Azerbaijan has witnessed an “incredibly successful year” in its energy sector, he added, highlighted by the signing in late October of an agreement between Baku and Ankara to open the so-called Southern Corridor for natural-gas deliveries to Europe.

Bryza also said that he had pressed the Aliyev government on its troubling human rights record. “We’re all familiar with the criticism by myself, my government [and] the West about shortcomings on democratic reform and human rights [in Azerbaijan] and the areas where a lot more should be done and I hope will be done,” he said. “We repeatedly have expressed our views in public, and worked hard in private, to create the opportunity for people to express their views freely.”

But Bryza said he didn’t think that an “Azerbaijani awakening” will take place, in part because economic conditions are better than in most Arab countries. He also said that “very enlightened officials” in the government understood the need to liberalize.

News of Bryza’s departure has been welcomed by members of the Armenian-American community. Aram Hamparian, who leads the Armenian National Committee Of America, is among them.

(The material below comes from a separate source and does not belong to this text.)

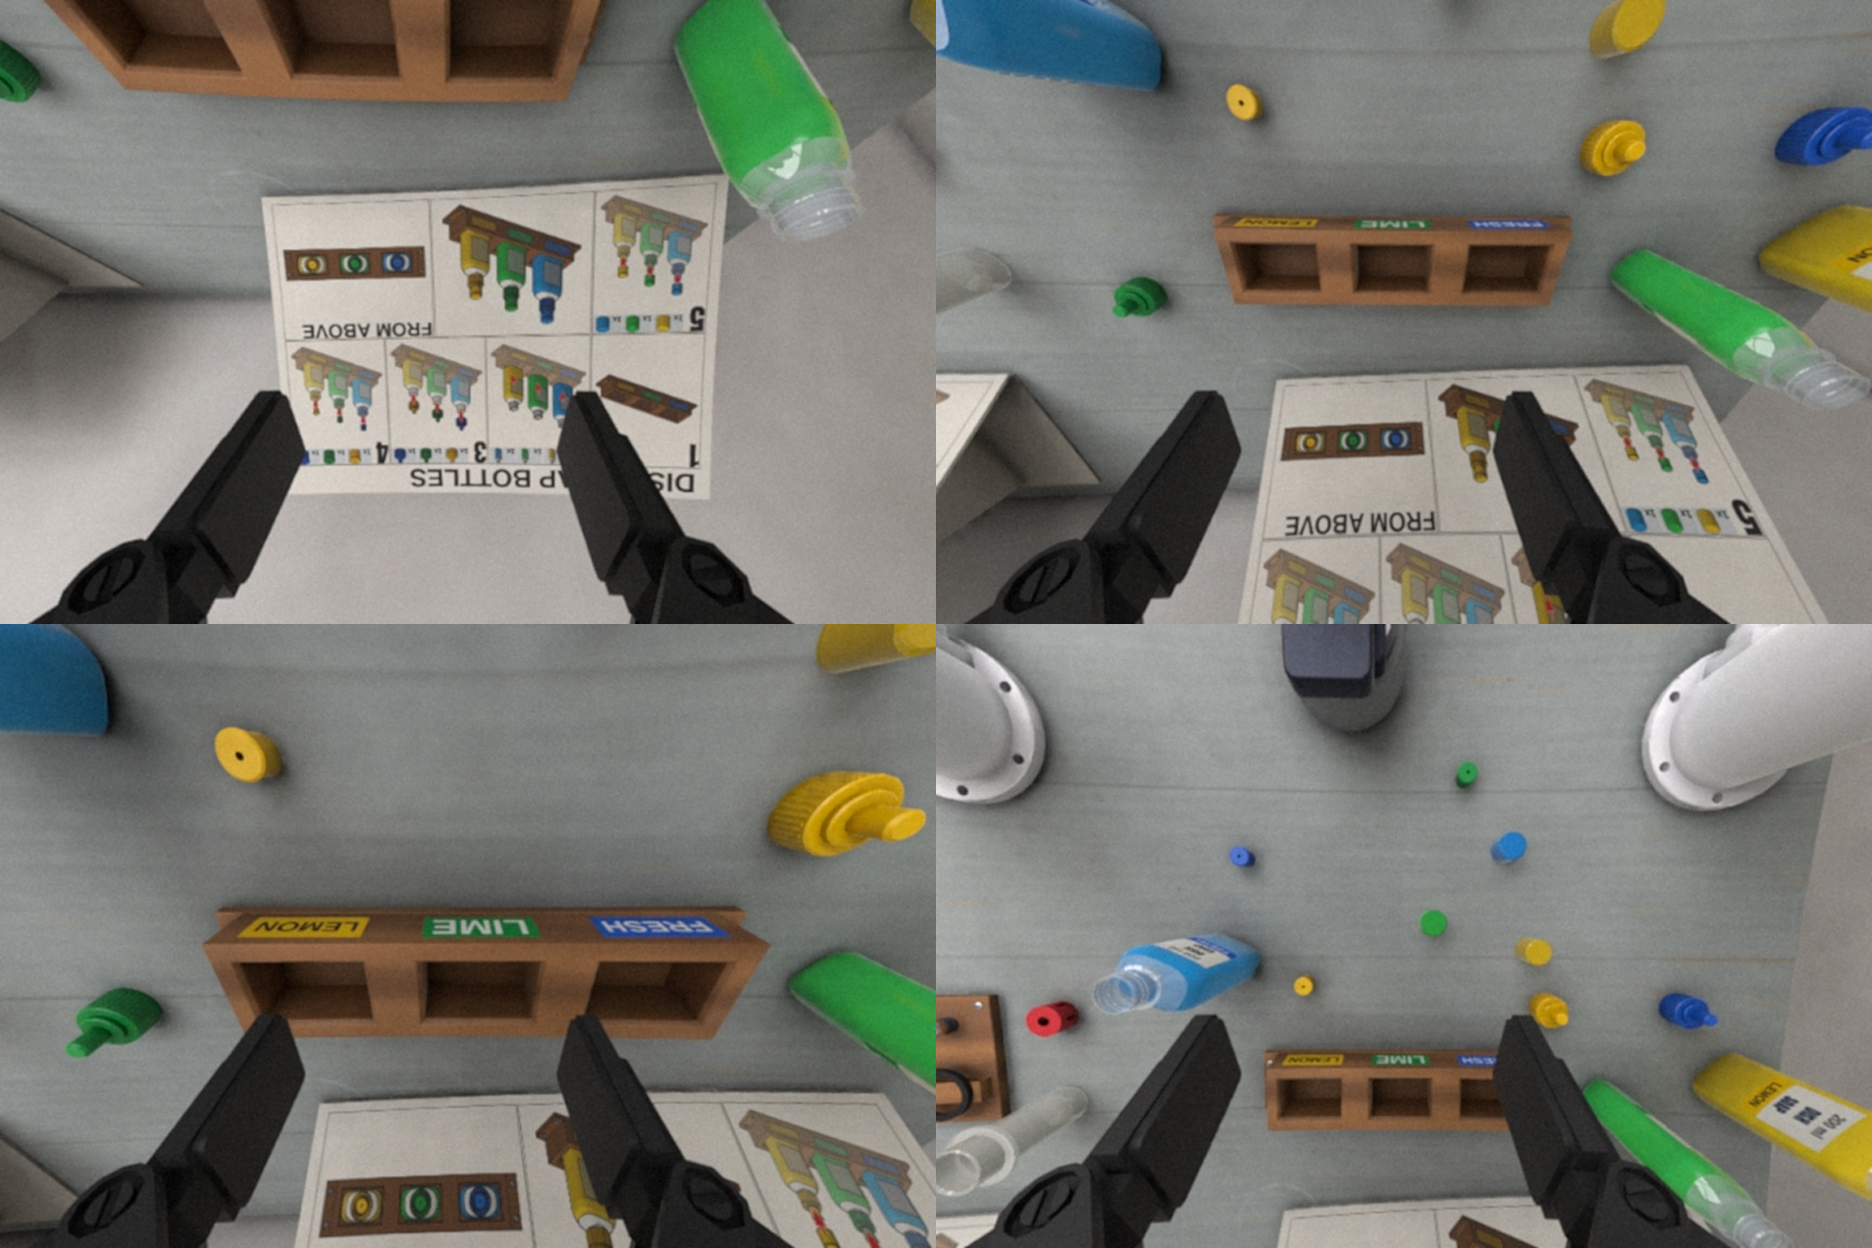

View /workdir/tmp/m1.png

“US diplomacy in this part of the world needs a fresh start. We need a new ambassador who can show up without any bias, without any baggage and start fresh. We would put a very high focus on challenging very assertively the Aliyev government’s threats of war,” he said.

Bryza also has powerful supporters. Fred Hiatt, the editorial-page editor of the Washington Post, wrote recently that Bryza’s departure was a “vivid example of how the larger US national interest can fall victim to special-interest jockeying and political accommodation.”

More than 30 policy experts and former US government officials also sent a letter to Congress earlier this month urging members to keep Bryza, whom they called “an exemplary ambassador,” in Baku.

Until a new US envoy to Azerbaijan is nominated and confirmed, the post will likely be filled by the embassy’s current deputy chief of mission, Adam Sterling.